Mulai dari sayuran hijau hingga cokelat hitam, makanan ini bekerja lewat berbagai mekanisme di dalam tubuh.

Seperti membantu pembuluh darah lebih rileks, mengurangi peradangan, hingga menyeimbangkan kadar garam.

1. Sayuran Hijau yang Bantu Pembuluh Darah Lebih Rileks

Sayuran seperti bayam dan kale bukan hanya sekadar pelengkap makanan.

Menurut profesor fisiologi dan biofisika dari Fakultas Kedokteran UC Irvine, Geoffrey Abbott, sayuran hijau mengandung nitrat alami yang diubah tubuh menjadi oksida nitrat.

“Nitric oxide berdifusi ke dalam sel otot polos pembuluh darah, di mana ia mengaktifkan enzim yang disebut soluble guanylate cyclase,” ujarnya dilansir Health, Minggu (12/4/2026).

Proses ini membantu pembuluh darah melebar, sehingga tekanan darah bisa lebih terkontrol secara alami.

Tak hanya itu, konsumsi sayuran juga membantu mengurangi asupan makanan tinggi garam yang sering menjadi pemicu tekanan darah tinggi.

Baca juga: 9 Tips Menurunkan Tekanan Darah Tinggi Tanpa Obat

2. Buah Kaya Kalium yang Membantu Tubuh “Membuang” Garam

Pisang, alpukat, dan melon termasuk buah yang tinggi kalium.

Nutrisi ini berperan penting dalam menyeimbangkan kadar natrium dalam tubuh.

Ahli gizi dari Ohio State University Wexner Medical Center, Liz Weinandy, menjelaskan:

“Ketika tekanan darah tinggi, tubuh Anda bekerja untuk mengeluarkan lebih banyak natrium.”
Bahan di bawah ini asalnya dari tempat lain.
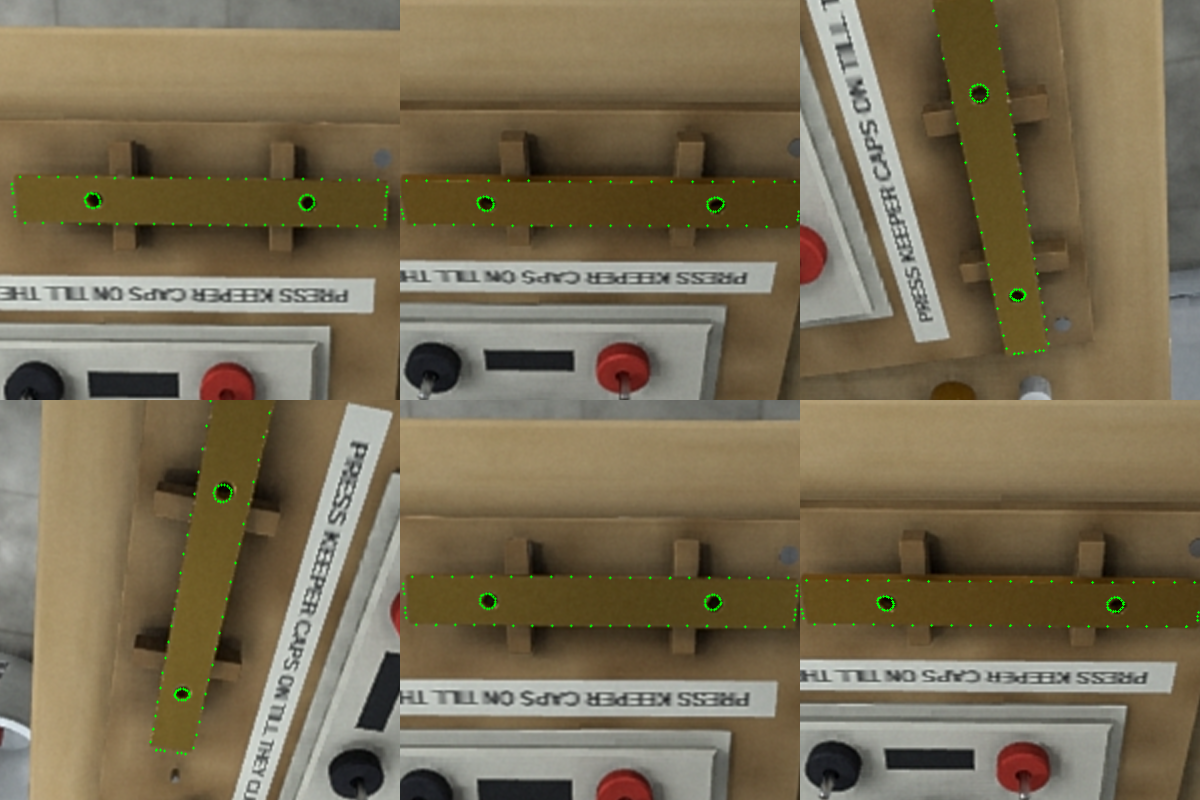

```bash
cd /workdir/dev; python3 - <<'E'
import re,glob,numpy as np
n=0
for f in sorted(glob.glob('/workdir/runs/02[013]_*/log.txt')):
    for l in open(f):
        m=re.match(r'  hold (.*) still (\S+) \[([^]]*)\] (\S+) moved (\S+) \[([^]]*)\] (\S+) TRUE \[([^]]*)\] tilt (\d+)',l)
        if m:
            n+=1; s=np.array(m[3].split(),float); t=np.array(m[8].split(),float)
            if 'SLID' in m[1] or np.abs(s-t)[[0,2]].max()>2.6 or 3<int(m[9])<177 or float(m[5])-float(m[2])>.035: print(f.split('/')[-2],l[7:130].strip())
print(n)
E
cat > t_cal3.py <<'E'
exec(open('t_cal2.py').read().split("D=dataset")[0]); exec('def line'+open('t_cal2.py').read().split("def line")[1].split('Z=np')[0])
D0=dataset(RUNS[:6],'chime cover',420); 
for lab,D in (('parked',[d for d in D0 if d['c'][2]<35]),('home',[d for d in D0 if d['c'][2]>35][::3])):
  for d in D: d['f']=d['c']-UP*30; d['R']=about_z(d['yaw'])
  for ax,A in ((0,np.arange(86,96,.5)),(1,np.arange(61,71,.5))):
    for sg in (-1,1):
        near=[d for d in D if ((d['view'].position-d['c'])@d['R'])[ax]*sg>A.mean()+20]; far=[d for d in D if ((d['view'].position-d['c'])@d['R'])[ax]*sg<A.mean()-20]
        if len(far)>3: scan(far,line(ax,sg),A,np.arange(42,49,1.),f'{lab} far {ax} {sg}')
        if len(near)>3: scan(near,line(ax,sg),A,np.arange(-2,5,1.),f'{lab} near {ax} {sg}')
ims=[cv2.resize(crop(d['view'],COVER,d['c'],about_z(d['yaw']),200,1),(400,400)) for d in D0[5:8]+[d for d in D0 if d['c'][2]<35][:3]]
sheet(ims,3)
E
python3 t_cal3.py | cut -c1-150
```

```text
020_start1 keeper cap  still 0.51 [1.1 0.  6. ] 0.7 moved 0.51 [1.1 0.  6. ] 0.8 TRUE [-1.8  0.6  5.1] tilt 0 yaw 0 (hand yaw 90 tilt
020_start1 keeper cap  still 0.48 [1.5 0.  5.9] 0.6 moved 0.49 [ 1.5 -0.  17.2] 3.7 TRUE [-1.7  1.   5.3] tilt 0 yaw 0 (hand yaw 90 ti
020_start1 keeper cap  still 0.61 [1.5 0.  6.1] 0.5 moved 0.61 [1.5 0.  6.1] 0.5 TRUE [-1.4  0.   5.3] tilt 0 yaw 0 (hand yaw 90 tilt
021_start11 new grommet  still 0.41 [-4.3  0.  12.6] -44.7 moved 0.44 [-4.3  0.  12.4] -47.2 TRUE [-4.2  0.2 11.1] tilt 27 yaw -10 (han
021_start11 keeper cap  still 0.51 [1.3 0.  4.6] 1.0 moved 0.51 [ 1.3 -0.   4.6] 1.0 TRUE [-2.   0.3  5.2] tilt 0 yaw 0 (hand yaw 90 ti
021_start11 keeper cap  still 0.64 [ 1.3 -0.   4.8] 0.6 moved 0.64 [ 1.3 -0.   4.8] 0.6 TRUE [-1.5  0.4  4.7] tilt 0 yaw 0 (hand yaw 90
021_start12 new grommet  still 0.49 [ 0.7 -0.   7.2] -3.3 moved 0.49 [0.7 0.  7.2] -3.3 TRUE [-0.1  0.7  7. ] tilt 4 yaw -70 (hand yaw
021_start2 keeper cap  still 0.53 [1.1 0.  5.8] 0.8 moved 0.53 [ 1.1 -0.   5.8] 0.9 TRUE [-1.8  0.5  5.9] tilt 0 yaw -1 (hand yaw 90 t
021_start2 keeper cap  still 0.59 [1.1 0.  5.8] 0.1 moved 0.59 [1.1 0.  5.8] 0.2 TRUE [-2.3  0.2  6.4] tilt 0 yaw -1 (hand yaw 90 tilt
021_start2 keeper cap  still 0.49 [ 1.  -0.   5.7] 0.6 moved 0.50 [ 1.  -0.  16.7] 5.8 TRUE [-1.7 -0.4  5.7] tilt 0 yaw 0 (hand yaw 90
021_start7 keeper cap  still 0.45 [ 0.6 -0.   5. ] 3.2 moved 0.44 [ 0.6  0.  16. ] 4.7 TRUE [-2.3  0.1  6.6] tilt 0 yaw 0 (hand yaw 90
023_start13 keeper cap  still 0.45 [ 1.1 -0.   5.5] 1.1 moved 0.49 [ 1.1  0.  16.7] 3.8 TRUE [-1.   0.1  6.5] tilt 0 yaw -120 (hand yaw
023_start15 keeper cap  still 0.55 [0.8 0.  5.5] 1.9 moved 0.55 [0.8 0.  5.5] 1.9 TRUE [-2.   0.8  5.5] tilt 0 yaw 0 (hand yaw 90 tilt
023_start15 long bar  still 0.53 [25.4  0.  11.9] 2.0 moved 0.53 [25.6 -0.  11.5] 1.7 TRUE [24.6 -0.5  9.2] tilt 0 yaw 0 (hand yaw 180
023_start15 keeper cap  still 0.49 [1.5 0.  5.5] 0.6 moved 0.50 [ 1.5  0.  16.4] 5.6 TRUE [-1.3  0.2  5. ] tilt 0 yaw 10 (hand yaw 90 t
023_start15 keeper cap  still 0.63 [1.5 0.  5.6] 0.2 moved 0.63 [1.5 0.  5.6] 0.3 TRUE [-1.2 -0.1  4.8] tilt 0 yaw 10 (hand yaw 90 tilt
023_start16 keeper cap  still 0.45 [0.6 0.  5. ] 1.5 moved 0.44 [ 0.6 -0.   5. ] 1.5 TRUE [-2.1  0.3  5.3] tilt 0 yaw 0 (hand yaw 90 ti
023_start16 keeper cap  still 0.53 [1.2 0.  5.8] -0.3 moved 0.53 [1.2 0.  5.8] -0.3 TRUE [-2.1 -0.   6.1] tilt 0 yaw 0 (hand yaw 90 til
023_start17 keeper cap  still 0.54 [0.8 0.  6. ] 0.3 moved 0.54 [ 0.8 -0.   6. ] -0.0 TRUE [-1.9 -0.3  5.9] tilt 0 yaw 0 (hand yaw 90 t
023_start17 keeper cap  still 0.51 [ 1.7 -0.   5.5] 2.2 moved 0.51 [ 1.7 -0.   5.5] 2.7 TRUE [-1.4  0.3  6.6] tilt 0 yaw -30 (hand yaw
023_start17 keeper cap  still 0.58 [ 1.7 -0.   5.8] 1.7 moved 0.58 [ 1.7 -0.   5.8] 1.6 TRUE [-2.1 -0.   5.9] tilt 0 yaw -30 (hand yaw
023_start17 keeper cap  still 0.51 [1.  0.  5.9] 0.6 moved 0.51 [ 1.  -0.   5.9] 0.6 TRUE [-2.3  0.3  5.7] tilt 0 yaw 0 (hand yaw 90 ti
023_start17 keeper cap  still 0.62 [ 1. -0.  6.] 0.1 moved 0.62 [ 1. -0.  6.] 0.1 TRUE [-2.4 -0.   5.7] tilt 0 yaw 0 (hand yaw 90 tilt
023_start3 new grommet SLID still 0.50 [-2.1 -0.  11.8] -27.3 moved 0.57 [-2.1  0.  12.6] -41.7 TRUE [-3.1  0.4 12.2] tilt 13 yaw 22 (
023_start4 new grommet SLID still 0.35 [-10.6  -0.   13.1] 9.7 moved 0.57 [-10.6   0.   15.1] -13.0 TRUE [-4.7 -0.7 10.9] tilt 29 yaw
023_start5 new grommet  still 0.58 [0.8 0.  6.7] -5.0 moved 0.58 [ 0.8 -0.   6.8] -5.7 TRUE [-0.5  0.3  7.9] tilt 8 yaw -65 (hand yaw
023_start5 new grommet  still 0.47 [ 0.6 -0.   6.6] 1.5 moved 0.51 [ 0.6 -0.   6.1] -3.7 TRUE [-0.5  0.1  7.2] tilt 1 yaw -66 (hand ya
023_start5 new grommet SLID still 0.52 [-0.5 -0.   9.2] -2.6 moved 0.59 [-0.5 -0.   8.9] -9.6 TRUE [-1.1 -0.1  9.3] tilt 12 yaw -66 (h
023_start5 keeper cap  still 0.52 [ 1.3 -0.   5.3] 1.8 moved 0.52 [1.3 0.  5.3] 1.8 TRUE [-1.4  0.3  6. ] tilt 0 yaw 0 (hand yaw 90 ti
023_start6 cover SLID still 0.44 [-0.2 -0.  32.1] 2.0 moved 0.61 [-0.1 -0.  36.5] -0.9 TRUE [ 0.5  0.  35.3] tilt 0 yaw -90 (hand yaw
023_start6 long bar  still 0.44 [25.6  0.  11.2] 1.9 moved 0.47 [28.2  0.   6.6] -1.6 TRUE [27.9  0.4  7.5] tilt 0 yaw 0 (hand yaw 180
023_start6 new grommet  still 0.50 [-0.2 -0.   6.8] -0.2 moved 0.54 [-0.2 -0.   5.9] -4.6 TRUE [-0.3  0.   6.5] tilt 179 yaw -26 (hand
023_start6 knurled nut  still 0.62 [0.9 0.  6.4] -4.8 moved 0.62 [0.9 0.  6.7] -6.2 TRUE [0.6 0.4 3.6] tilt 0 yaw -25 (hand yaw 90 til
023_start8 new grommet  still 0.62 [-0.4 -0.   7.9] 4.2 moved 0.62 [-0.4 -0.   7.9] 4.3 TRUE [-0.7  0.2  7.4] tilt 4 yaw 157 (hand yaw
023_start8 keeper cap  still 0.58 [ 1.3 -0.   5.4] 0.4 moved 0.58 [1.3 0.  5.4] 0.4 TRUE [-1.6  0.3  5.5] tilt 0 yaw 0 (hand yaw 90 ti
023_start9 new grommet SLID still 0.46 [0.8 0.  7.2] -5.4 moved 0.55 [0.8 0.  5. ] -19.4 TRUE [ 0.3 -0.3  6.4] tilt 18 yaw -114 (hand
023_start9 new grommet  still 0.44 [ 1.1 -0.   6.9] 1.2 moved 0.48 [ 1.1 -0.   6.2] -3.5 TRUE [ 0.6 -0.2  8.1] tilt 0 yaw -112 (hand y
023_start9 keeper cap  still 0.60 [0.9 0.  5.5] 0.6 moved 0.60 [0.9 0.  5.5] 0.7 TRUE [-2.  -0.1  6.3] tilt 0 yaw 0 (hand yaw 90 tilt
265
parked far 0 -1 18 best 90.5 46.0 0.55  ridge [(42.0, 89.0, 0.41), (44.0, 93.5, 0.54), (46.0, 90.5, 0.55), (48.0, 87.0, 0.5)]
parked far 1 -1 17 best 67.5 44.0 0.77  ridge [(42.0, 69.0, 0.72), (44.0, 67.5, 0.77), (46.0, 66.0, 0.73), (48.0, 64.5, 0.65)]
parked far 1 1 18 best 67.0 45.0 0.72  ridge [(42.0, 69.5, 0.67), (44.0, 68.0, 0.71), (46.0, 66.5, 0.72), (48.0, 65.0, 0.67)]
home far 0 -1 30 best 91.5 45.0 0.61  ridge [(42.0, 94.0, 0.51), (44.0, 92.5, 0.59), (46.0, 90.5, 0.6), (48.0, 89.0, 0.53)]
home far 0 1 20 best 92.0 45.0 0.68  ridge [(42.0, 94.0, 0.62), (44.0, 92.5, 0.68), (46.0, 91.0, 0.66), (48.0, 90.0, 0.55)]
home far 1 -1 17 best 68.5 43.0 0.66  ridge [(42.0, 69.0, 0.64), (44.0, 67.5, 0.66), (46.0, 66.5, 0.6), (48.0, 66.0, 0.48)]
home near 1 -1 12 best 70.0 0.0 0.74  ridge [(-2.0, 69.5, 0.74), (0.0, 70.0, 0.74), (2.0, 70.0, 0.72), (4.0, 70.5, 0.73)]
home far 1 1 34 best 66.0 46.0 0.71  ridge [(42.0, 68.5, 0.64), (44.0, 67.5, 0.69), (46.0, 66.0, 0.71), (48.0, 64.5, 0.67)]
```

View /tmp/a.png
Dengan mengonsumsi makanan kaya kalium, tubuh akan lebih efektif membuang kelebihan garam, sehingga tekanan darah bisa lebih stabil.

3. Bit yang Punya Efek Nyata Turunkan Tekanan Darah

Bit mungkin bukan makanan favorit banyak orang, tapi manfaatnya cukup signifikan.

Ahli diet kardiologi preventif, Michelle Routhenstein, menyebutkan bahwa bit mengandung nitrat dan kalium yang mendukung kesehatan pembuluh darah.

Penelitian menunjukkan jus bit dapat menurunkan tekanan darah sistolik sekitar 4–10 mmHg pada orang dengan tekanan darah tinggi atau prehipertensi.

Artinya, efeknya tidak hanya terasa, tapi juga terukur.

4. Oat yang Diam-Diam Jaga Tekanan Darah Lewat Kolesterol

Oat dikenal sebagai makanan tinggi serat, terutama beta-glukan.

Serat ini membantu menurunkan kolesterol dan mencegah penumpukan plak di pembuluh darah.

Menurut Geoffrey Abbott, kondisi ini berkontribusi dalam menjaga tekanan darah tetap stabil.

Namun, Liz Weinandy mengingatkan bahwa efeknya bisa berbeda pada setiap orang.

“Beberapa penelitian menunjukkan bahwa oat bermanfaat untuk menurunkan tekanan darah, sementara penelitian lain menunjukkan tidak ada efek,” ujarnya.

5. Ikan Berlemak yang Melindungi Jantung dari Dalam

Salmon, sarden, dan makarel mengandung asam lemak omega-3 yang dikenal baik untuk kesehatan jantung.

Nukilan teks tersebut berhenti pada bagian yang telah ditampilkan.